The issues are complex and opinion will evolve with reflection. For example, it is hard to argue that Borat is not derogatory but it is also hard to argue that it is not satire. Indeed, it defines a new genre, cleverly called the "mockumentary." At MUBIO, synthesis will take place in discussion of the exemptions. Should satire be exempt from any future geographic indication requirement in the visual arts as it is from copyright protection? Naysayers should note well that the exemption protected Alice Randall's The Wind Be Gone, a parody of Gone with The Wind, from the legal onslaught of Margaret Mitchell's heirs. We return to the museum as a process. The exhibitions will not have the answers because the questions are normative in nature; the dialog is the vehicle to help us define the ethical tradeoffs. Hence one reaches to the very summit of Bloom's pyramid: evaluation of existing intellectual property law and suggestions for new sui generis legislation.

Just like you did in your first chapter, you're veering off track. What does defamation of Kazakasthan or however the hell you pronounce that ex-Soviet republic, have to do with bioprospecting?

In 1982, the evolutionist Richard Dawkins wrote The Extended Phenotype and argued that characteristics of the environment emanate from the genotype. The beauty of wooded mountains or semi-arid deserts are the benefits of extended phenotypes and, by the Convention on Biological Diversity (CBD), can be interpreted as deriving from a genetic resource. Key scenes of Borat were filmed in sylvan Romania, not the mostly semi-arid Kazakhstan. By dismissing the satire justification of false attribution of location, Russians will accuse the director of geopiracy which is wholly analogous to biopiracy. That's a stretch! You gotta be kiddin'. Try again. The pecuniary damage done can be seen in tourism, the number one industry worldwide. Tourists are often attracted to specific landscapes and can easily form misimpressions from visual media. So, falseness in attributing location easily leads to a misallocation of resources. For example, dendrophiles (people like me) might go to Kazakhstan and be disappointed while desert- lovers (Edward Abbey types) may not go thereby depriving Kazakhstan of tourist dollars. Although the economic harm suffered by the tourist and by the destination is commensurable in theory, the spiritual harm to the people of "country of origin" is incommensurable. As Jared Diamond, another illustrious evolutionist, wrote in The Third Chimpanzee, "[i]n the long run, and on a broad scale, where we live has contributed heavily to making us who we are." You like to drop names, don't you?

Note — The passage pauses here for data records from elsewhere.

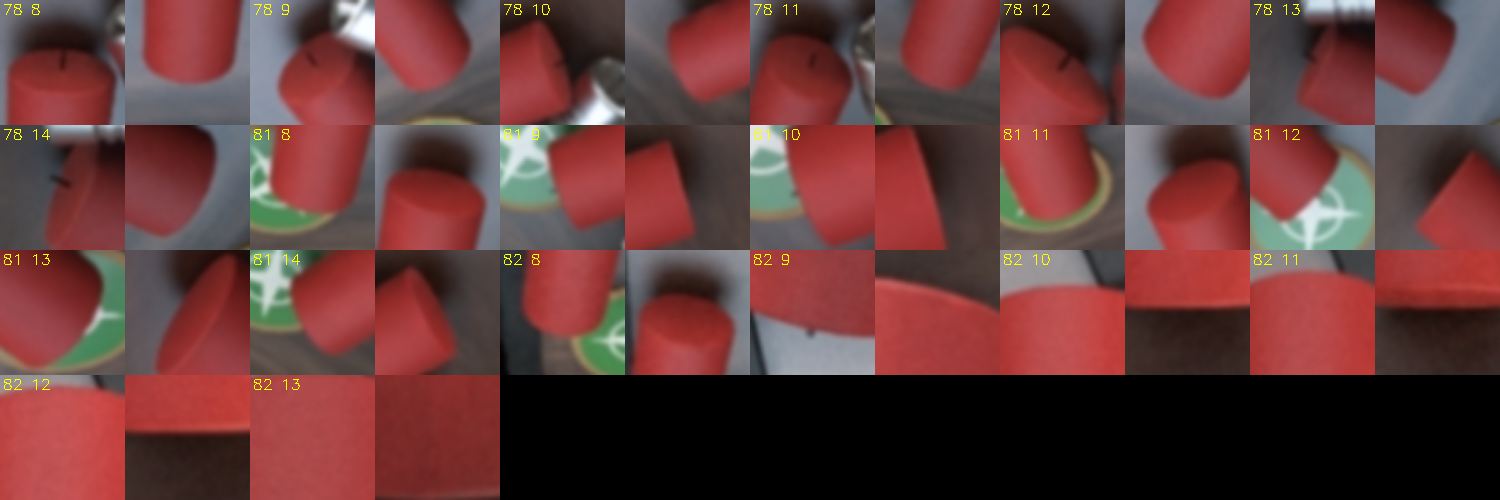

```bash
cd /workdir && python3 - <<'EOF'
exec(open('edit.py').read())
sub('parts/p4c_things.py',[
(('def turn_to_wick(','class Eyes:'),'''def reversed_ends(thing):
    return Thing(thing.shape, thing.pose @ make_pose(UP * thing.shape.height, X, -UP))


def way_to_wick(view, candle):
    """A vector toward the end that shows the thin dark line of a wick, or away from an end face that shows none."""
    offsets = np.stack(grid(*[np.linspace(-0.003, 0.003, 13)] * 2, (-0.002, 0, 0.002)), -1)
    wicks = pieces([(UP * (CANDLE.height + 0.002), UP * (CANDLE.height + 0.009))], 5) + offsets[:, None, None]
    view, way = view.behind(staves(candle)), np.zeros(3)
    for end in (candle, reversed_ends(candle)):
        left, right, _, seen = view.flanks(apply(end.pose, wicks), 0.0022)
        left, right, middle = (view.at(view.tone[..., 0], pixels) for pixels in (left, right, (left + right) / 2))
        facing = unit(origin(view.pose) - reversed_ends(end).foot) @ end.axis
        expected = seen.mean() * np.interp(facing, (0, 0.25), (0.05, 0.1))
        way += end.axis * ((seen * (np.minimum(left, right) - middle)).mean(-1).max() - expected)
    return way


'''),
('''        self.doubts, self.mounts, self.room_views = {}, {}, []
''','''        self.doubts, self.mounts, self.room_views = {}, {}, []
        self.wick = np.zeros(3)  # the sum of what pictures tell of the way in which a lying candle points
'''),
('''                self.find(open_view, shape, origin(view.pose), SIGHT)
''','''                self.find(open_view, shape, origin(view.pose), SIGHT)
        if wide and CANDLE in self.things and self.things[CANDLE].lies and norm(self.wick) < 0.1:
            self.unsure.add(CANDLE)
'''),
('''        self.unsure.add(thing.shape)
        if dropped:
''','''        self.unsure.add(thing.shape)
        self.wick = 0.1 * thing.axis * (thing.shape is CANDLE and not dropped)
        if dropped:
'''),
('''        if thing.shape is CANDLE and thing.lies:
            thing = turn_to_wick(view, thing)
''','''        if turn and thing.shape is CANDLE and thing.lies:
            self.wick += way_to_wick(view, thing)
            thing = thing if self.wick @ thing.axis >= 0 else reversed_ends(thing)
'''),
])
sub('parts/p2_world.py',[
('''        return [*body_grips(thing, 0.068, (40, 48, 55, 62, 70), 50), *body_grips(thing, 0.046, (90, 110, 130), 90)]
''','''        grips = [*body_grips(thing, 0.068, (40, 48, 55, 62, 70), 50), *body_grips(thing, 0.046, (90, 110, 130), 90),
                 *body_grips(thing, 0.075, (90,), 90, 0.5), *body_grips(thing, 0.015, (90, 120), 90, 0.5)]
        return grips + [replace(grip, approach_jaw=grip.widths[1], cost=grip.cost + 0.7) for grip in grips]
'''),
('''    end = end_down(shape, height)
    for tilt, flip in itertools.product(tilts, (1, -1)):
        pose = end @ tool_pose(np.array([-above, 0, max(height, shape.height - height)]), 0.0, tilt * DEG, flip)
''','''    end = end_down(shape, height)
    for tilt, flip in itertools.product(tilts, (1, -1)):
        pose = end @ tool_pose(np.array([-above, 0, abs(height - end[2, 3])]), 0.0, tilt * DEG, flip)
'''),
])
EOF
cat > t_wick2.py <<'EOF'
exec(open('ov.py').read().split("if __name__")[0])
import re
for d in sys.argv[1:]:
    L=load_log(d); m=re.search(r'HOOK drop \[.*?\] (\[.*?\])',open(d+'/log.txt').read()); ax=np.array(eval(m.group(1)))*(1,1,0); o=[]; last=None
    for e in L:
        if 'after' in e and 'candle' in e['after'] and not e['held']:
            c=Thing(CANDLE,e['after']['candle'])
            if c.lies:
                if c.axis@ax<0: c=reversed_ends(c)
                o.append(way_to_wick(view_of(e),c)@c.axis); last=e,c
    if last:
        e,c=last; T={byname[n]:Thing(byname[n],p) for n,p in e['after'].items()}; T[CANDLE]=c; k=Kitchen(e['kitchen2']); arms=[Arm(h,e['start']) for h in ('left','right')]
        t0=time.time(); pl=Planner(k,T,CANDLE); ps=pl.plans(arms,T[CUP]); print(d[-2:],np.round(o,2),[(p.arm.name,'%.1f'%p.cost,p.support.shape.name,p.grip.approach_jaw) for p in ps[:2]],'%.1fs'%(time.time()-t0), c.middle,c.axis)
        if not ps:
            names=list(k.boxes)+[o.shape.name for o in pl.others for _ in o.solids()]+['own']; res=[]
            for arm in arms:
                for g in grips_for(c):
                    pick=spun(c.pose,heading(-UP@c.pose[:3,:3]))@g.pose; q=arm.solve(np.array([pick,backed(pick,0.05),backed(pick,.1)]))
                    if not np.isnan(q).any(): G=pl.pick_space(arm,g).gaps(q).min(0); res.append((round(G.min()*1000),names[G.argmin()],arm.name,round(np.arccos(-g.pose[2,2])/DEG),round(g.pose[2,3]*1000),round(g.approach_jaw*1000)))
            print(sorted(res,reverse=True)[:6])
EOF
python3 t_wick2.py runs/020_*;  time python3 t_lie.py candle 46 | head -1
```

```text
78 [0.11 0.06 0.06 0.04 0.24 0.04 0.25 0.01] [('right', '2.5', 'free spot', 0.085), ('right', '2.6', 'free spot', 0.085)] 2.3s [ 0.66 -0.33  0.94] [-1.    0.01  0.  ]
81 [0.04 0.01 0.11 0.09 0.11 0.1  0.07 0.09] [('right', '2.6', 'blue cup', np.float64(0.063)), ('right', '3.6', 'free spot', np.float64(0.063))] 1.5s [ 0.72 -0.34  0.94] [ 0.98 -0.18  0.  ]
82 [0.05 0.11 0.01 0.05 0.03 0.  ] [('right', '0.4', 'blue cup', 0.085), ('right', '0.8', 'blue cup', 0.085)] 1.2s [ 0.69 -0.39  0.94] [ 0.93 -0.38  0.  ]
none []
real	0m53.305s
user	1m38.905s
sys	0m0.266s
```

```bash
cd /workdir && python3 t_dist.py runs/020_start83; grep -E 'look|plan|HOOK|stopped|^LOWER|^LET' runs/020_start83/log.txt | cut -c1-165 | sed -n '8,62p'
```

The importance of place in spirituality is intuitive. Adjoining the "Two Laws" exhibition in Bunjilaka is another called "Koori Voices" which highlights a quote from tribal elder Iris Lovett- Gardiner: "With Aboriginal people, and I believe all human beings, where they were born is the source of their being through their culture, spirituality, and customs ... Identity is shaped by the land and affirmed through ways of life."

Why beat around the bush? – ha, ha, ha, Australia, bush, get it? – If you want to talk about geopiracy, show a documentary like the ones I watch on The History Channel. Not smut like that Borat ! You just want to titillate.

With the notable exception of documentaries that achieve mass appeal, documentaries are banished from the Museum. Banished? Banished because they preach to the choir.

What a crock! I'll tell you why you don't show documentaries. I just happen to know a thing or two about intellectual property. That's why I'm here – hearing you out. You don't want documentaries because you'd have to pay for them! Under [section]110 of the US Copyright Law, commercial movies can be freely shown for educational purposes if, afterwards, you just sit around and shoot the breeze. Chuckling, with his hand half covering his mouth, he whispers: To tell the truth, I just read about [section]110 an hour ago in The New York Times, Arts & Leisure Section.

The cost-savings of exercising [section]110 is only, as they say in New Orleans, a lagniappe – a trifling freebie – in the decision to ban documentaries. Documentaries self-select those who are already engaged. In contrast, commercial movies can take the viewers where they do not necessarily want to go and, once there, engage them in argumentation and debate. By citing the plot, a scene, or a character, the facilitator will vet some carefully crafted proposition with respect to bioprospecting, intellectual property, and the public domain. For MUBIO, discussion begins in the amphitheatres and continues online and among friends and family who may have seen the same movie but never heard of the museum or, for logistical reasons, cannot visit. "The important thing" as Einstein also famously said, "is not to stop questioning."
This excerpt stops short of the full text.